Opioid distributors are blaming others for the addiction crisis.


AmerisourceBergen Corp., McKesson Corp. and Cardinal Health Inc. are defending themselves against a lawsuit against the three companies brought by the city of Huntington and Cabell County in West Virginia by suggesting the blame should be on physicians, drug makers, and regulators.  They’re pointing fingers at these other parties, but Huntington and Cabell aren’t buying it.

There were more than “1,100 opioid-related deaths and 7,000 overdoses” in Cabell County in the past ten years, according to county data.   Attorney Anne McGinness Kearse, of Motley Rice LLC on behalf of the City of Huntington, said “an estimated 8,000 people of its population of about 100,000, about 8%,  are suffering substance use disorder.”

“We intend to prove the simple truth that the distributor defendants sold a mountain of opioid pills into our community, fueling the opioid epidemic,” Paul Farrell, attorney Cabell County, added.  Both are seeking an estimated $2.6 billion.

'The Big Three' are Blaming Doctors, Patients & Drug Makers
Photo by Polina Tankilevitch from Pexels

The lawsuits, first filed in March 2017, alleged the “Big Three” are responsible, at least in part, for the epidemic after more than 80 million doses of opioid medication were sent to the area over the course of eight years, from 2006 to 2014.  More than “1.1 billion prescription pain pills were supplied to West Virginia,” the court records state.  Opioids, in general, “resulted in the overdose deaths of nearly 500,000 people in the United States from 1999 to 2019,” according to the U.S. Centers for Disease Control and Prevention (CDC).

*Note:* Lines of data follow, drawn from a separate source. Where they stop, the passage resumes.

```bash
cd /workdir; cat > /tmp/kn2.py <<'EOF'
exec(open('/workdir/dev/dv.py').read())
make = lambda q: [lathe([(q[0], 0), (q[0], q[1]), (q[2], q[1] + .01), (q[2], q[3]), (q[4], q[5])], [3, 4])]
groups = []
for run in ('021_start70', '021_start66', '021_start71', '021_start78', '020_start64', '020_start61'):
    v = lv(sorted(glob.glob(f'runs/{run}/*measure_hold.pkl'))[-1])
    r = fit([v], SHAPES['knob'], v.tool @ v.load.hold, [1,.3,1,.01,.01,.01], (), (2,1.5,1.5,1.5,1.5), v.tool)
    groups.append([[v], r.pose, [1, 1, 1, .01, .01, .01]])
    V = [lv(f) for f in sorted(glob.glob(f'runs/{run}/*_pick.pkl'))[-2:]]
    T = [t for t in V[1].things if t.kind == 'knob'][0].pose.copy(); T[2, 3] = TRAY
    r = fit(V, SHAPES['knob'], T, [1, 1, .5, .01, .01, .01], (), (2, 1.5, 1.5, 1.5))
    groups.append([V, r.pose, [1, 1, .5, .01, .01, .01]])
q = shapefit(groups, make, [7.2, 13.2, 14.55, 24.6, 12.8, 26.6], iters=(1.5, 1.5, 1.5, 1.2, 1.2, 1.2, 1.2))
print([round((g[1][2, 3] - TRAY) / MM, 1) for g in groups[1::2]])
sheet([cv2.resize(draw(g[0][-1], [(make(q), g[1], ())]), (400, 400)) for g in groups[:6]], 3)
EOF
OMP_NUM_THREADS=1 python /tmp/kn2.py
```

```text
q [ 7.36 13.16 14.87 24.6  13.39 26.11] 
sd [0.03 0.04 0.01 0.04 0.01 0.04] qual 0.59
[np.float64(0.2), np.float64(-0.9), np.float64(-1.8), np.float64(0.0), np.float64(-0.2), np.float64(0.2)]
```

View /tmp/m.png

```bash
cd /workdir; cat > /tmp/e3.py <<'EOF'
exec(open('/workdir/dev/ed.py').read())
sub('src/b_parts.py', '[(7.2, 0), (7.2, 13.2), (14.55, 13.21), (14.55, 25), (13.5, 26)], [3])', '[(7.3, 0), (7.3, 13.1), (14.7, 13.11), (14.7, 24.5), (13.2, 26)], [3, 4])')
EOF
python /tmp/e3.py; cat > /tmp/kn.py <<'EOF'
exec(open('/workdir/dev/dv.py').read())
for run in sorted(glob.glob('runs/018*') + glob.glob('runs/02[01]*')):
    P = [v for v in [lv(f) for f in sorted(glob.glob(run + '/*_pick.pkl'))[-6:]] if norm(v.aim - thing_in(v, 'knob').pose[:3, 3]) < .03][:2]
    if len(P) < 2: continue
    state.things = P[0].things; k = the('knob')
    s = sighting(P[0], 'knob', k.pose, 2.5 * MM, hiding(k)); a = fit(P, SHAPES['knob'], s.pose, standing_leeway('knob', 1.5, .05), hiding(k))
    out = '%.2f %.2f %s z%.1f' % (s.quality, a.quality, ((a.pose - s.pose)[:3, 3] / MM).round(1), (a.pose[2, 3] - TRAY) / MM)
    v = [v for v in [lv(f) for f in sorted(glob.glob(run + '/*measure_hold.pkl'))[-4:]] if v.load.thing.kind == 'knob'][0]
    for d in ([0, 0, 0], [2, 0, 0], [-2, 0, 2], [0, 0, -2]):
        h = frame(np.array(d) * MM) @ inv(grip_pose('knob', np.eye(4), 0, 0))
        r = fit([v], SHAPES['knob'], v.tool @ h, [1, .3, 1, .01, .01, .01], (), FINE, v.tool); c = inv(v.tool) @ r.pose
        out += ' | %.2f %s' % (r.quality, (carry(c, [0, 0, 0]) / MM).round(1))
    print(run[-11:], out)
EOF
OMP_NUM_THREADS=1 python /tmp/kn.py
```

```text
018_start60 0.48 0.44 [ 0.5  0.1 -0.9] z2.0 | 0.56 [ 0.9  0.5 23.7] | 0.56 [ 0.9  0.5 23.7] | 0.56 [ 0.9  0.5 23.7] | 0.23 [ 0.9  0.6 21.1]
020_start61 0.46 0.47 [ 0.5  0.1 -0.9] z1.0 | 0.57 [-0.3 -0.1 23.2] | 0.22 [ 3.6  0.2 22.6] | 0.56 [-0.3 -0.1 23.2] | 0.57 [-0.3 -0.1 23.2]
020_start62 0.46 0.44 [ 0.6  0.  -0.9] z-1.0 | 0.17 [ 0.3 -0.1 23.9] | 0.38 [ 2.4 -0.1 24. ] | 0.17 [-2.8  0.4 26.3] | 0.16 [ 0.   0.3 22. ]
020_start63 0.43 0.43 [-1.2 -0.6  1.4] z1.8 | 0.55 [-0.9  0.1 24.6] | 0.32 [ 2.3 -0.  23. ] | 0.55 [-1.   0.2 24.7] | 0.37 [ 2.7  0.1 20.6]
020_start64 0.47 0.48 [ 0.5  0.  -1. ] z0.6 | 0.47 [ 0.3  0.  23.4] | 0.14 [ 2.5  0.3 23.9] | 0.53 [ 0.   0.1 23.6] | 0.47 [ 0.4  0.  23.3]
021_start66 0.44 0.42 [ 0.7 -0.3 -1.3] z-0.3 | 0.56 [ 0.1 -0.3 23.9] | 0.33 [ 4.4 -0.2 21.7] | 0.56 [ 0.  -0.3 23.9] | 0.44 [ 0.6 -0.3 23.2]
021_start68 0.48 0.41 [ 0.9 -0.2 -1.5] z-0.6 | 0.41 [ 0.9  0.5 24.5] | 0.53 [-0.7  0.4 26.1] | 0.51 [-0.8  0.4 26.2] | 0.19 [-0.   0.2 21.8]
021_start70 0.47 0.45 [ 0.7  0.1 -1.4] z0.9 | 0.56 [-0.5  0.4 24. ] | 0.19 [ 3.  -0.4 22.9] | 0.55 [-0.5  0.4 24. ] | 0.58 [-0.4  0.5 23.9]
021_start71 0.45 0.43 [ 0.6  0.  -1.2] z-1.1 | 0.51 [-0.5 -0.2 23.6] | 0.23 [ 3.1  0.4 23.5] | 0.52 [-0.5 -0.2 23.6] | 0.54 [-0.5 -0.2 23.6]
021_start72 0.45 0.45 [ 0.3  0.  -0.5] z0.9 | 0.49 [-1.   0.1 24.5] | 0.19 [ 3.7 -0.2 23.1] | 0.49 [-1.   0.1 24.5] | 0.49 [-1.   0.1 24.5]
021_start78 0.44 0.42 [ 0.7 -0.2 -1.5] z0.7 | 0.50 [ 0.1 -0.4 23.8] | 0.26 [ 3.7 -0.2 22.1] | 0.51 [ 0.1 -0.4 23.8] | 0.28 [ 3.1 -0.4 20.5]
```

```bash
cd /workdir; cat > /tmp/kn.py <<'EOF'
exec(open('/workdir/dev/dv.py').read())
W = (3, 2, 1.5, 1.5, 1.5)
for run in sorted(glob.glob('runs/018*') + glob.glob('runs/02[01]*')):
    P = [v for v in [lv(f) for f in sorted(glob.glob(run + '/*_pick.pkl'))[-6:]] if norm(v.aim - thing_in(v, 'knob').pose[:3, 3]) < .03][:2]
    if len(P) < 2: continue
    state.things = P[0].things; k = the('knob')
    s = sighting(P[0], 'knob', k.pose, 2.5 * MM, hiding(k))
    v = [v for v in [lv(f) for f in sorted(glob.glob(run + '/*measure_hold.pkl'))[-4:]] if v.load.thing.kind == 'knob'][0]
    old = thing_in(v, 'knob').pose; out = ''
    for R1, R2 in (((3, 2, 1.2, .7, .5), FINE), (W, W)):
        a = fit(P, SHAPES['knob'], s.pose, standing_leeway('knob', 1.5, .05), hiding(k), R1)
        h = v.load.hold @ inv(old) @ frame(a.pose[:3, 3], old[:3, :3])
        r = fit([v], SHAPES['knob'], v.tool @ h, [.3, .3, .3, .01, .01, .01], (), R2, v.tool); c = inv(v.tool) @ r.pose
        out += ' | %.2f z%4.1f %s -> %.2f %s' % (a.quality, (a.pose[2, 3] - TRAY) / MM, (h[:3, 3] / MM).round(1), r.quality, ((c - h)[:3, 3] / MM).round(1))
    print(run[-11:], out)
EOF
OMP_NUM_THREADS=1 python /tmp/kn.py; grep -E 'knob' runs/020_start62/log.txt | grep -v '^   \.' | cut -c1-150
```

The city and county have argued that the three distributors “failed to follow a duty under federal law to monitor, detect, investigate, refuse and report suspicious orders of prescription opiates in the county,” according to the suit.  And, therefore, they need to be held accountable.

Huntington Mayor Steve Williams, joined by attorney Charles (Rusty) Webb, said, “I’m just glad we are in the same room as the defendants and they have to answer our questions and, when they are answering, we are sitting right there.  Every citizen of Huntington is sitting in that room.  Every citizen of Cabell County is sitting in that room, and it’s affecting every citizen of West Virginia.”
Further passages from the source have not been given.